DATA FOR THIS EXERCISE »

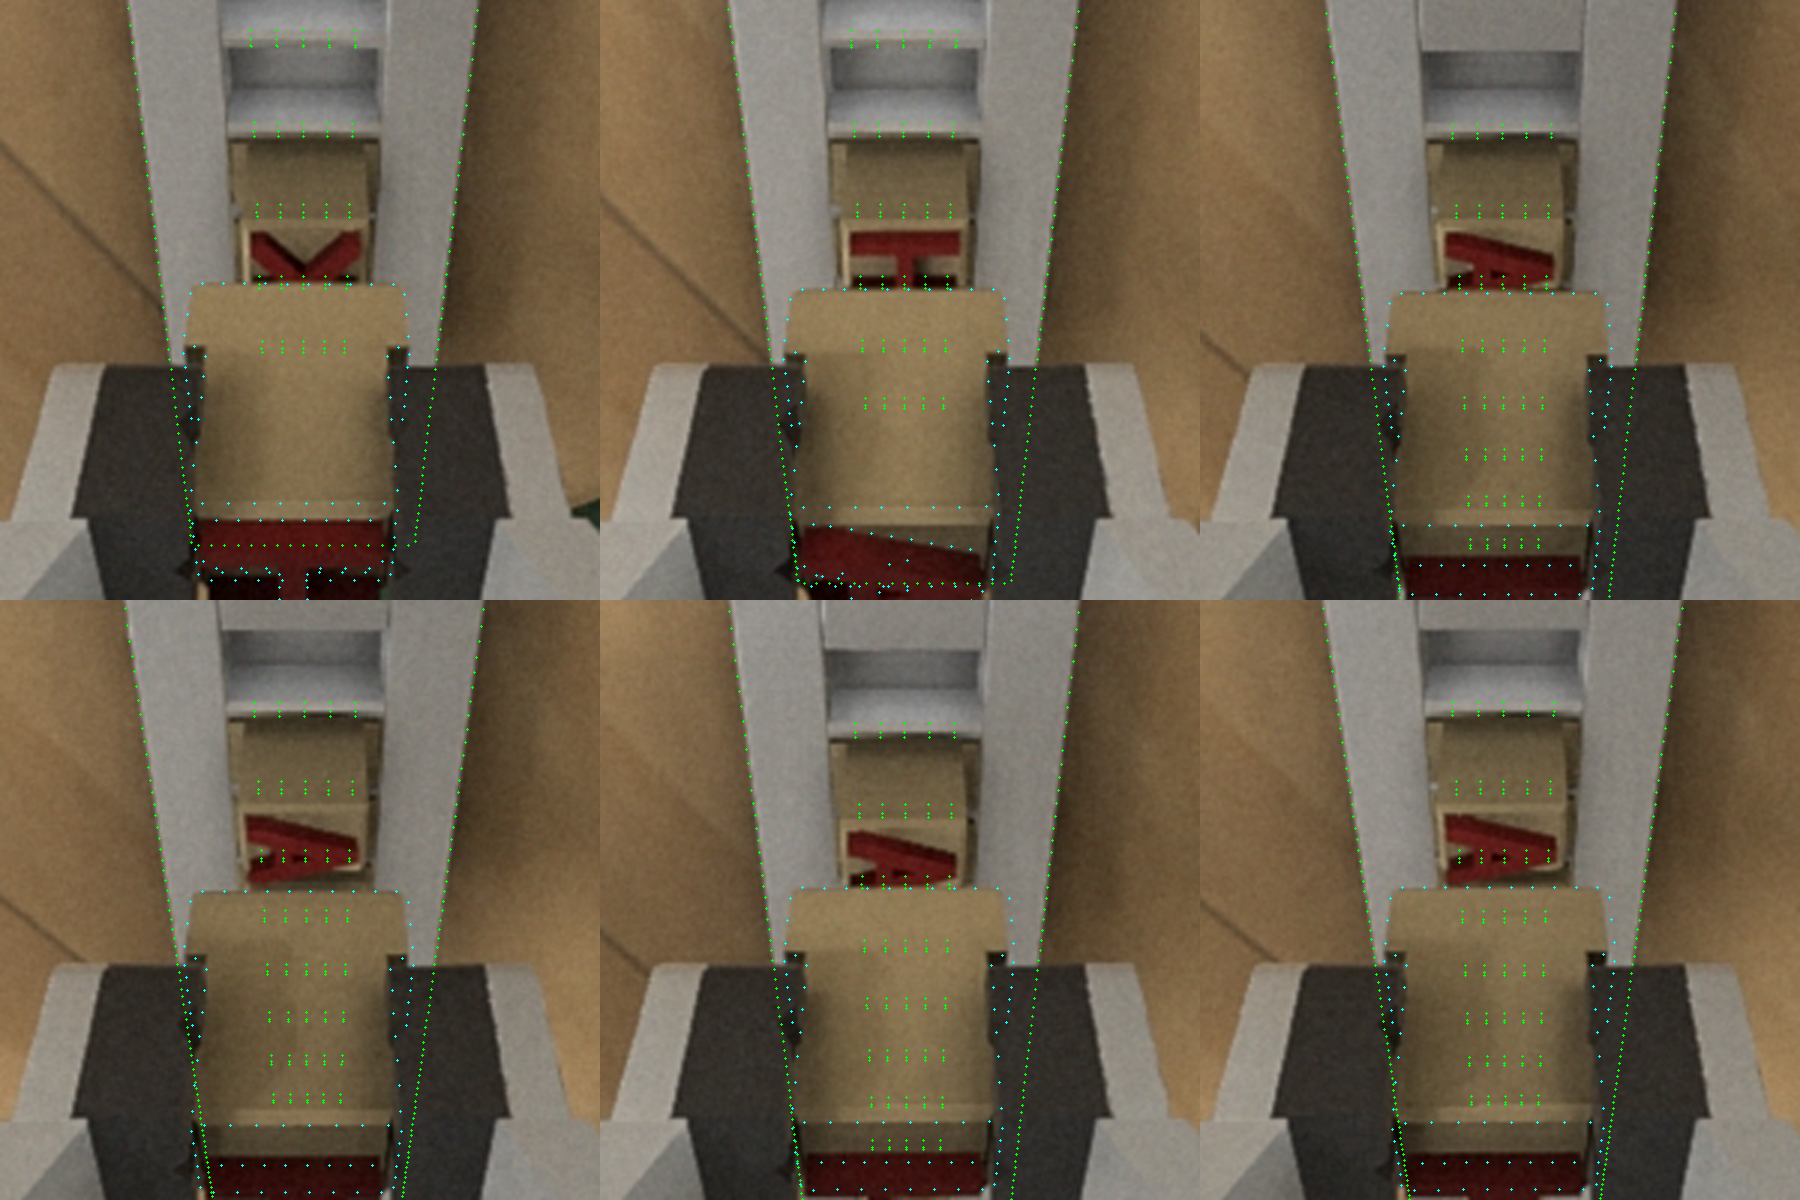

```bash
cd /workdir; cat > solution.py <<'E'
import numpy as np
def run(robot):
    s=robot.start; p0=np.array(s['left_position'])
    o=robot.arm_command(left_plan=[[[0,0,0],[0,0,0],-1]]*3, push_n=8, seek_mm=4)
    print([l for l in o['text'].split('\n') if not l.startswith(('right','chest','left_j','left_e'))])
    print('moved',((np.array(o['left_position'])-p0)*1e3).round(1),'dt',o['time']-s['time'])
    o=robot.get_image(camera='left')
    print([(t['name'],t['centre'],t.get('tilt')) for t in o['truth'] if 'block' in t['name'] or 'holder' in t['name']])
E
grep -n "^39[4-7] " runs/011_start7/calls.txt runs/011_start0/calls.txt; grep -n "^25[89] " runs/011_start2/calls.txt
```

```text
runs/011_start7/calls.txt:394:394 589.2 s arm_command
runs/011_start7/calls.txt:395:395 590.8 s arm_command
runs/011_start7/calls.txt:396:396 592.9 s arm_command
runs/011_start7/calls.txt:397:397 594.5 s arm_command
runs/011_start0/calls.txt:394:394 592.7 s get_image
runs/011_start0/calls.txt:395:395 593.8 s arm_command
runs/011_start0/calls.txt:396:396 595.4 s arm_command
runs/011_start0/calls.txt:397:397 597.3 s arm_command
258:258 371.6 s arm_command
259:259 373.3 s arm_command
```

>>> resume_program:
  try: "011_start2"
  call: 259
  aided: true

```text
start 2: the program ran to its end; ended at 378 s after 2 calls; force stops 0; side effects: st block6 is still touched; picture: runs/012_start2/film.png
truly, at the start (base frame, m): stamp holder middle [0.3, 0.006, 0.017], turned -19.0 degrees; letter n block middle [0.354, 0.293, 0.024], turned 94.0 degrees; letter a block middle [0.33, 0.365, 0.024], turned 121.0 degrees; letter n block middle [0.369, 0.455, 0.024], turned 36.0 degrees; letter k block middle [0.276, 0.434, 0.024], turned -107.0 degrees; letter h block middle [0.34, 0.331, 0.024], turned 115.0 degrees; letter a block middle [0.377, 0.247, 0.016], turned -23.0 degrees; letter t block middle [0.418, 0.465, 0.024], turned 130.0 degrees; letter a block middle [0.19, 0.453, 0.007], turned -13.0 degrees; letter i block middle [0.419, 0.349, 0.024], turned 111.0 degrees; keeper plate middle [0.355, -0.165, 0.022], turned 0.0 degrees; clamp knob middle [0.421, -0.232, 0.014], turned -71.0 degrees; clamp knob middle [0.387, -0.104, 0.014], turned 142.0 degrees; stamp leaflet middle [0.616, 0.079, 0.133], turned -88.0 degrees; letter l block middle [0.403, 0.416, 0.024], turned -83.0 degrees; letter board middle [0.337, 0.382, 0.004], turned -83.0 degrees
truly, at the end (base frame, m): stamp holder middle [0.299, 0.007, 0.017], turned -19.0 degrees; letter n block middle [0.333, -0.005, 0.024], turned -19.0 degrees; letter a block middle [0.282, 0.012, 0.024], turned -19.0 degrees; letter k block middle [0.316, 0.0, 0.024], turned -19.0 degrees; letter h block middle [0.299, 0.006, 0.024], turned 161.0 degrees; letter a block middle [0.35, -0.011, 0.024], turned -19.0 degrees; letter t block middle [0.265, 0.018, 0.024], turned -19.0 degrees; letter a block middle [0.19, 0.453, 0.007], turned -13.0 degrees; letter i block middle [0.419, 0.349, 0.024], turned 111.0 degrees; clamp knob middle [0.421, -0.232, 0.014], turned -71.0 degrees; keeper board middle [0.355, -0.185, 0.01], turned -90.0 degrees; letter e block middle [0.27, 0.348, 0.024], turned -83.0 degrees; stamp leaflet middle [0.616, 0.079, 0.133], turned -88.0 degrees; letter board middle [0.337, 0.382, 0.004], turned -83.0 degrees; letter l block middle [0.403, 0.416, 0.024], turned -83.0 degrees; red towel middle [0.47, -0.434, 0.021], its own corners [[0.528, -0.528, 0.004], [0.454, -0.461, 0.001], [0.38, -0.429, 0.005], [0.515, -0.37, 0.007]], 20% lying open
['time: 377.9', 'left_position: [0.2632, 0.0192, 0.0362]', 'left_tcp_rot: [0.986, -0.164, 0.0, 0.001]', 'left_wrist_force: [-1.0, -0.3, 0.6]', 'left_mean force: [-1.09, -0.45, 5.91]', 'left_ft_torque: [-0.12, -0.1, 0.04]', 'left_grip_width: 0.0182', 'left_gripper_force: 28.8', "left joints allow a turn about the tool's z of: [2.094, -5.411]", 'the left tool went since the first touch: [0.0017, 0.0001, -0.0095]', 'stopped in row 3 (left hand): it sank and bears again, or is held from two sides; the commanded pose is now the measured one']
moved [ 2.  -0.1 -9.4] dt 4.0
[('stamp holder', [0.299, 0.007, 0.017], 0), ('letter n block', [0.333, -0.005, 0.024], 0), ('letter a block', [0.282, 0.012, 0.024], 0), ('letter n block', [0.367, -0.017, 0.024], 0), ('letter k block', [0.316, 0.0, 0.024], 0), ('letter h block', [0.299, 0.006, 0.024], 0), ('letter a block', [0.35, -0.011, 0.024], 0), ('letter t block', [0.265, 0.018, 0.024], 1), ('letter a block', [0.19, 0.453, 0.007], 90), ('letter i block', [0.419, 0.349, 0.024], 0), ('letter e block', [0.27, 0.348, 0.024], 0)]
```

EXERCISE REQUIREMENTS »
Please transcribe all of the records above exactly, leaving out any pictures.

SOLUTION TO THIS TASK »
```bash
cd /workdir; cat > solution.py <<'E'
import numpy as np
def run(robot):
    s=robot.start; p0=np.array(s['left_position'])
    o=robot.arm_command(left_plan=[[[0,0,0],[0,0,0],-1]]*3, push_n=8, seek_mm=4)
    print([l for l in o['text'].split('\n') if not l.startswith(('right','chest','left_j','left_e'))])
    print('moved',((np.array(o['left_position'])-p0)*1e3).round(1),'dt',o['time']-s['time'])
    o=robot.get_image(camera='left')
    print([(t['name'],t['centre'],t.get('tilt')) for t in o['truth'] if 'block' in t['name'] or 'holder' in t['name']])
E
grep -n "^39[4-7] " runs/011_start7/calls.txt runs/011_start0/calls.txt; grep -n "^25[89] " runs/011_start2/calls.txt
```

```text
runs/011_start7/calls.txt:394:394 589.2 s arm_command
runs/011_start7/calls.txt:395:395 590.8 s arm_command
runs/011_start7/calls.txt:396:396 592.9 s arm_command
runs/011_start7/calls.txt:397:397 594.5 s arm_command
runs/011_start0/calls.txt:394:394 592.7 s get_image
runs/011_start0/calls.txt:395:395 593.8 s arm_command
runs/011_start0/calls.txt:396:396 595.4 s arm_command
runs/011_start0/calls.txt:397:397 597.3 s arm_command
258:258 371.6 s arm_command
259:259 373.3 s arm_command
```

>>> resume_program:
  try: "011_start2"
  call: 259
  aided: true

```text
start 2: the program ran to its end; ended at 378 s after 2 calls; force stops 0; side effects: st block6 is still touched; picture: runs/012_start2/film.png
truly, at the start (base frame, m): stamp holder middle [0.3, 0.006, 0.017], turned -19.0 degrees; letter n block middle [0.354, 0.293, 0.024], turned 94.0 degrees; letter a block middle [0.33, 0.365, 0.024], turned 121.0 degrees; letter n block middle [0.369, 0.455, 0.024], turned 36.0 degrees; letter k block middle [0.276, 0.434, 0.024], turned -107.0 degrees; letter h block middle [0.34, 0.331, 0.024], turned 115.0 degrees; letter a block middle [0.377, 0.247, 0.016], turned -23.0 degrees; letter t block middle [0.418, 0.465, 0.024], turned 130.0 degrees; letter a block middle [0.19, 0.453, 0.007], turned -13.0 degrees; letter i block middle [0.419, 0.349, 0.024], turned 111.0 degrees; keeper plate middle [0.355, -0.165, 0.022], turned 0.0 degrees; clamp knob middle [0.421, -0.232, 0.014], turned -71.0 degrees; clamp knob middle [0.387, -0.104, 0.014], turned 142.0 degrees; stamp leaflet middle [0.616, 0.079, 0.133], turned -88.0 degrees; letter l block middle [0.403, 0.416, 0.024], turned -83.0 degrees; letter board middle [0.337, 0.382, 0.004], turned -83.0 degrees
truly, at the end (base frame, m): stamp holder middle [0.299, 0.007, 0.017], turned -19.0 degrees; letter n block middle [0.333, -0.005, 0.024], turned -19.0 degrees; letter a block middle [0.282, 0.012, 0.024], turned -19.0 degrees; letter k block middle [0.316, 0.0, 0.024], turned -19.0 degrees; letter h block middle [0.299, 0.006, 0.024], turned 161.0 degrees; letter a block middle [0.35, -0.011, 0.024], turned -19.0 degrees; letter t block middle [0.265, 0.018, 0.024], turned -19.0 degrees; letter a block middle [0.19, 0.453, 0.007], turned -13.0 degrees; letter i block middle [0.419, 0.349, 0.024], turned 111.0 degrees; clamp knob middle [0.421, -0.232, 0.014], turned -71.0 degrees; keeper board middle [0.355, -0.185, 0.01], turned -90.0 degrees; letter e block middle [0.27, 0.348, 0.024], turned -83.0 degrees; stamp leaflet middle [0.616, 0.079, 0.133], turned -88.0 degrees; letter board middle [0.337, 0.382, 0.004], turned -83.0 degrees; letter l block middle [0.403, 0.416, 0.024], turned -83.0 degrees; red towel middle [0.47, -0.434, 0.021], its own corners [[0.528, -0.528, 0.004], [0.454, -0.461, 0.001], [0.38, -0.429, 0.005], [0.515, -0.37, 0.007]], 20% lying open
['time: 377.9', 'left_position: [0.2632, 0.0192, 0.0362]', 'left_tcp_rot: [0.986, -0.164, 0.0, 0.001]', 'left_wrist_force: [-1.0, -0.3, 0.6]', 'left_mean force: [-1.09, -0.45, 5.91]', 'left_ft_torque: [-0.12, -0.1, 0.04]', 'left_grip_width: 0.0182', 'left_gripper_force: 28.8', "left joints allow a turn about the tool's z of: [2.094, -5.411]", 'the left tool went since the first touch: [0.0017, 0.0001, -0.0095]', 'stopped in row 3 (left hand): it sank and bears again, or is held from two sides; the commanded pose is now the measured one']
moved [ 2.  -0.1 -9.4] dt 4.0
[('stamp holder', [0.299, 0.007, 0.017], 0), ('letter n block', [0.333, -0.005, 0.024], 0), ('letter a block', [0.282, 0.012, 0.024], 0), ('letter n block', [0.367, -0.017, 0.024], 0), ('letter k block', [0.316, 0.0, 0.024], 0), ('letter h block', [0.299, 0.006, 0.024], 0), ('letter a block', [0.35, -0.011, 0.024], 0), ('letter t block', [0.265, 0.018, 0.024], 1), ('letter a block', [0.19, 0.453, 0.007], 90), ('letter i block', [0.419, 0.349, 0.024], 0), ('letter e block', [0.27, 0.348, 0.024], 0)]
```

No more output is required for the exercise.